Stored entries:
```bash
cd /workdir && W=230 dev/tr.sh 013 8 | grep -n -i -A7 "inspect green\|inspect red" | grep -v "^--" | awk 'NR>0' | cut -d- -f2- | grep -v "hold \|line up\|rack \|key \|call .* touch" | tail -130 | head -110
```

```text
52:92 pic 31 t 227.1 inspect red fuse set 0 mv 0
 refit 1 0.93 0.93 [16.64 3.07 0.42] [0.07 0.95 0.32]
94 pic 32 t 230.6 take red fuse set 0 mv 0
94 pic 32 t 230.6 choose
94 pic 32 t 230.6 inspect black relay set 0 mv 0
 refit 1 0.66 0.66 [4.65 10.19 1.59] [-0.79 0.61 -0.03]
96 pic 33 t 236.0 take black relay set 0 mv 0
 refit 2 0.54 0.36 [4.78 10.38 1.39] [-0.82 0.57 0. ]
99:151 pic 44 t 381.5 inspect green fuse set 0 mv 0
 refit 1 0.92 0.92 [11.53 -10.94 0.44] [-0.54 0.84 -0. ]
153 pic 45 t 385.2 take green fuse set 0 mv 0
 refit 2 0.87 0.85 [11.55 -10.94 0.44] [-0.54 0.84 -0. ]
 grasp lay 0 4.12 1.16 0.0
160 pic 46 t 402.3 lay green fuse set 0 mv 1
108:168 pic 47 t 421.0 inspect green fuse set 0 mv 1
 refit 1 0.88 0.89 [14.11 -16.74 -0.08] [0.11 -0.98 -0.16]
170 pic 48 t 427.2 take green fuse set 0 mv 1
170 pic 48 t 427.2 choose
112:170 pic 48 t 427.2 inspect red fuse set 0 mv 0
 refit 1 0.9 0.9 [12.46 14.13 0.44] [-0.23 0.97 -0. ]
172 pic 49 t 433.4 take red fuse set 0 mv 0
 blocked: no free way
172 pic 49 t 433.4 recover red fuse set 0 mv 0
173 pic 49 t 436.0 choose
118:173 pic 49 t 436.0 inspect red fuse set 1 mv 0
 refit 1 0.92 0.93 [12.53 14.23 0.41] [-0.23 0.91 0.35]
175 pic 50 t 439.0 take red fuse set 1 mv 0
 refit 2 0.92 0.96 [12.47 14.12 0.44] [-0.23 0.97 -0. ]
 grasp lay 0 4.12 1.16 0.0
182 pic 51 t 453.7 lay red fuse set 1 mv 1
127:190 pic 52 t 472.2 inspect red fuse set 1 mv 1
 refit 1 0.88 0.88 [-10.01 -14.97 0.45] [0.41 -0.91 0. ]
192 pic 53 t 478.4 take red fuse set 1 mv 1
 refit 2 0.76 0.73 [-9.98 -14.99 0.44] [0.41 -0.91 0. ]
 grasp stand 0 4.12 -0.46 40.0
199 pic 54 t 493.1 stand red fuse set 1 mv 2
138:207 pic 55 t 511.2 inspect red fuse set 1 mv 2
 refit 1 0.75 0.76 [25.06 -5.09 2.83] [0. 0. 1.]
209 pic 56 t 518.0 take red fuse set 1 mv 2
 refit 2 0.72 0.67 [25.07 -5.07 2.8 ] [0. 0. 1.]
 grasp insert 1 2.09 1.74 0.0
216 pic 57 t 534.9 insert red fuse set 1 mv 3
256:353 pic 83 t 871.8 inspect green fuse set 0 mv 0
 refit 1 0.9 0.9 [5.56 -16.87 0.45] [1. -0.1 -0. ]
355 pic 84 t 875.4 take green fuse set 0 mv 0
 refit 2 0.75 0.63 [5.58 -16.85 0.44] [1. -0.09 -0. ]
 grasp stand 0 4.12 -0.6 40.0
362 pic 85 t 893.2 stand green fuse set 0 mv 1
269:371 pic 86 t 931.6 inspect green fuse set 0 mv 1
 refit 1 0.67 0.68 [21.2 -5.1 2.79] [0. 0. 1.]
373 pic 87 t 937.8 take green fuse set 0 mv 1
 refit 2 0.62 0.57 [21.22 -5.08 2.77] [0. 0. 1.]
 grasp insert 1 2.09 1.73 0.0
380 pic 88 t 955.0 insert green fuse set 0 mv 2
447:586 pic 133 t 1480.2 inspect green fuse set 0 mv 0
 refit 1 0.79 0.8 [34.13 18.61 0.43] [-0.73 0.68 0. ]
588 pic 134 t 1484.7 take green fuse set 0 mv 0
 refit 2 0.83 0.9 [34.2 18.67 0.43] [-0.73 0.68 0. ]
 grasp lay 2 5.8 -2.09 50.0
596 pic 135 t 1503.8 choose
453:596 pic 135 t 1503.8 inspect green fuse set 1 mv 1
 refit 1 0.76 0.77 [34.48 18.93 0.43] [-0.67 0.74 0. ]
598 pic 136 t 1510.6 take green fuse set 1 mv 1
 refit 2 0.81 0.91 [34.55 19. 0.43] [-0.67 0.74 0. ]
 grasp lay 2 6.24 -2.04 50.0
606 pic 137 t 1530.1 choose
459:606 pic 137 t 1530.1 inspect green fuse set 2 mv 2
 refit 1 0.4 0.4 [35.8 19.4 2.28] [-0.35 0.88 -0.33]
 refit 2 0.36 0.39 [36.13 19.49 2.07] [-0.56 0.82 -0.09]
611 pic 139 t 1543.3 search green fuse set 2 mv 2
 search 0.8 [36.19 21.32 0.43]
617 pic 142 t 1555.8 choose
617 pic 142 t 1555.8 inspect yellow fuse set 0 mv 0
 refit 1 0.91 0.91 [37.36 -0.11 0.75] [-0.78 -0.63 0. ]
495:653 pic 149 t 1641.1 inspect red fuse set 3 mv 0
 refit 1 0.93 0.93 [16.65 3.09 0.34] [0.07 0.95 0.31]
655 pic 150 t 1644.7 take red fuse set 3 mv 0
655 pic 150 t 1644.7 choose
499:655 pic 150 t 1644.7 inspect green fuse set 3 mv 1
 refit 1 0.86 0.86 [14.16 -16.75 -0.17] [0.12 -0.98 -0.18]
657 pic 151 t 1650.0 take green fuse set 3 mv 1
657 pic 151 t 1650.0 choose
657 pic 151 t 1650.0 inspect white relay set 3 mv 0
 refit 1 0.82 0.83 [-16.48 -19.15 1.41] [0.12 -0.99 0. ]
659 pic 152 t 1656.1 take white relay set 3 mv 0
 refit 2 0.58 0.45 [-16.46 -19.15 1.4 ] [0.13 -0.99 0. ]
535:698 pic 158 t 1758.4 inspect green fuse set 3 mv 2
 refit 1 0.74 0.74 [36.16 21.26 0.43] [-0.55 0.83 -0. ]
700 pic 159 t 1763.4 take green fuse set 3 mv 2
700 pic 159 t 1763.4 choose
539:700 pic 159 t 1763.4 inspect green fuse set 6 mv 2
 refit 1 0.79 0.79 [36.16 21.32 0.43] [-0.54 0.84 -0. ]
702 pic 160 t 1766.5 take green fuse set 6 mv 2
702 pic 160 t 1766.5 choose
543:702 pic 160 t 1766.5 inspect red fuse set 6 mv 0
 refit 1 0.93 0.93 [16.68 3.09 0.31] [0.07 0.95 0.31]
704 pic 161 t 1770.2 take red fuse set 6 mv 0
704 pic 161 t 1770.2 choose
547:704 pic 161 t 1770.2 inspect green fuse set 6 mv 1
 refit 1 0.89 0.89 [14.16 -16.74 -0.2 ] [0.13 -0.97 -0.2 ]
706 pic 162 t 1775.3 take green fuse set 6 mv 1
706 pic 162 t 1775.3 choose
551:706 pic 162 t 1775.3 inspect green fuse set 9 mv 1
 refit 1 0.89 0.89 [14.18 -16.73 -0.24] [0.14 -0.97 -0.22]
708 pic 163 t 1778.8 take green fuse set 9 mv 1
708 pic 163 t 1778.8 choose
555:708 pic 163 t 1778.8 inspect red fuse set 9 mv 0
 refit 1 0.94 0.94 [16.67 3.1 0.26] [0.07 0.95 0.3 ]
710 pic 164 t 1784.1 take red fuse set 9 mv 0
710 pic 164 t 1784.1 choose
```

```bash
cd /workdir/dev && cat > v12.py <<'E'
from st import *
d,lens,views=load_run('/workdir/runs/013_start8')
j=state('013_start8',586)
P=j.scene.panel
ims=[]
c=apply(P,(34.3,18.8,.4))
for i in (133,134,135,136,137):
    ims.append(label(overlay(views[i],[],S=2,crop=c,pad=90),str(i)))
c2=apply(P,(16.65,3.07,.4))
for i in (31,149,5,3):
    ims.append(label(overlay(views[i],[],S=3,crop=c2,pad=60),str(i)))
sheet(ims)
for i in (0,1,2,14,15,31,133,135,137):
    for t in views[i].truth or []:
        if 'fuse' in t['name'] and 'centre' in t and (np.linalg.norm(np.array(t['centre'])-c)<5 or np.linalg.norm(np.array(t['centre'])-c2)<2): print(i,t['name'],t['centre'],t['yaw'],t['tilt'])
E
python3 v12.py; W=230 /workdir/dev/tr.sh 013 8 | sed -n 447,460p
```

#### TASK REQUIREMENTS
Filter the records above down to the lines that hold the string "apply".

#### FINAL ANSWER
c=apply(P,(34.3,18.8,.4))
c2=apply(P,(16.65,3.07,.4))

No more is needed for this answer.